Former Bruichladdich Star Mark Reynier Tries His Hand at Rum

Renegade Rum Distillery in Grenada opened earlier this year after a decade in the making. It has the capacity to produce up to one-million liters annually.

Former Bruichladdich Star Mark Reynier Tries His Hand at Rum

December 20, 2022 –––––– Christine Sismondo, , , ,

Mark Reynier is famous for his leadership role in acquiring and resurrecting Islay’s Bruichladdich Distillery back in 2000. Bruichladdich was sold to Remy Cointreau in 2012, and since then Reynier has developed Waterford Distillery, the terroir-driven Irish whiskey maker. He has also been trying his hand at rum, founding Renegade Rum Distillery on the Caribbean island of Grenada.

Renegade Rum Distillery officially opened earlier this year, though the first phase of the project began nearly seven years ago. Compared to making whiskey, rum is a very different beast—partly because there are so many ideas about the right way to make, age, and sell it. For starters, there is a divide between those who distill rum from molasses versus those that use sugarcane. Some use traditional pot stills to make full-bodied flavor bombs, while others use giant column stills that produce a lighter, more neutral distillate.

At Renegade, there was little debate on these basic questions. Given Reynier’s interest in the terroir of spirits, the column still was not an option. Nor was molasses, since this ingredient, a by-product of sugar processing, isn’t capable of expressing Grenada’s unique conditions. Since the cane was going to be the centerpiece of this rum’s story—just like barley is the star at Waterford—the first problem was finding the right people to grow it.


Mark Reynier (right) and his son Ruari fill Renegade Rum Distillery's first barrel.

That would prove to be a substantial hurdle, as according to Reynier, the sugar cane industry and farming in general had been deliberately dismantled during Grenada’s Marxist revolution in 1979. “Farming, subsequently, was deemed unsexy,” he says, “After three years trying to convince small-scale farmers to grow cane for us, offering guaranteed returns, not one farmer took up the deal.”

That’s why Reynier came to add another line to his resumé—cane farming.
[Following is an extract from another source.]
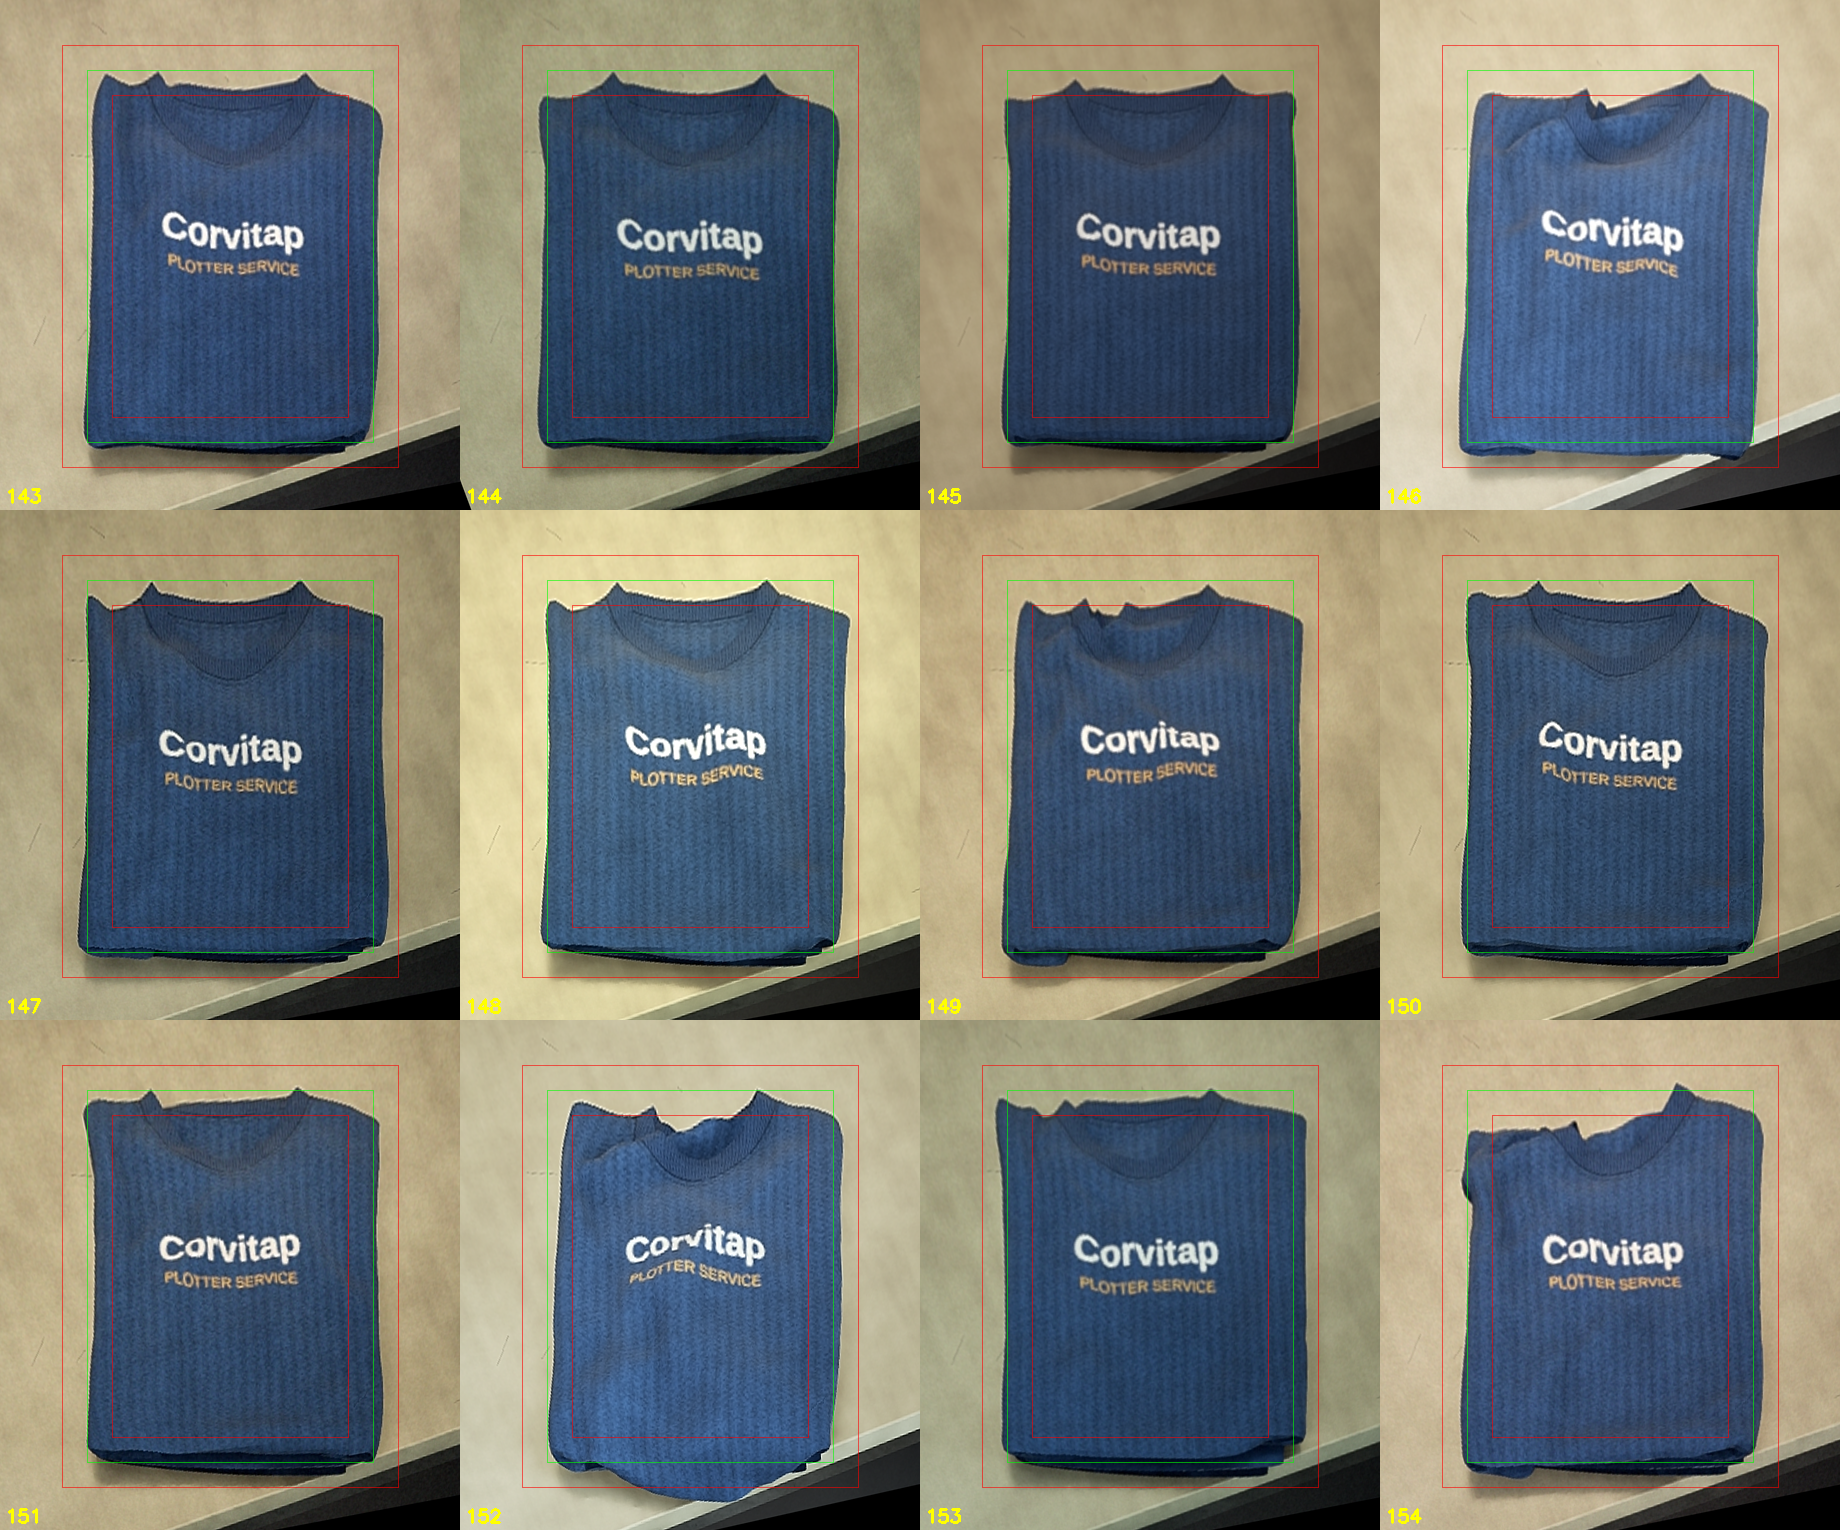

Renegade had little choice but to establish Cane Co., a subsidiary that rents small farms in different regions of Grenada and grows several different varieties of sugarcane. And, although it was never the plan to get into farming, there was an “unintended benefit,” he says. “Not only could we be in control of it ourselves, but we could rent land on a wide and diverse array of beguiling terroirs, soils, and microclimates. We could set out with our own totally unique, and once-in-a-lifetime opportunity to explore the concept of terroir in rum from scratch.”

The plan also gave Reynier total control over the meticulous record-keeping that’s needed for the “Cane Code”—the nine-character code on the back of each bottle that can be used to access each spirit’s dossier. The Cane Code lists everything you might want to know (and more) about the provenance of the spirit—its cane variety, farm name, harvest dates, distillation method, and the number of bottles produced. You can even sip away while listening to the sounds in the field where the cane was grown.

Over-the-top? Consider, though, that of all the many fractious debates in the rum industry, transparency might well be the most controversial. Rum is often plagued by misleading age statements, liquid unnamed sources, and the use of additives, especially sugar. Those practices have held rum back from being taken as seriously as it could be—Reynier notes that it has “failed to attract the cognoscenti.” In that context, Renegade’s detailed transparency serves as a path forward.

It’s also the only way to demonstrate terroir because it helps the drinker understand how the ingredients can be affected by conditions in the growing areas. There’s perhaps no better example of this than rums from the Lake Antoine Lower Crater parcel and its neighbor, the Lake Antoine Upper Crater parcel—both of which were part of the recently released pre-cask series. As the names suggest, the main difference between the two is elevation—49 feet above sea level and 167 feet, respectively. Both are pot-distilled. Both are made from Purple Tallboy, a thick and hardy variety of cane. The Lower Crater juice has deep earthy notes, while the Upper Crater is fresh and light. What a difference 118 feet can make.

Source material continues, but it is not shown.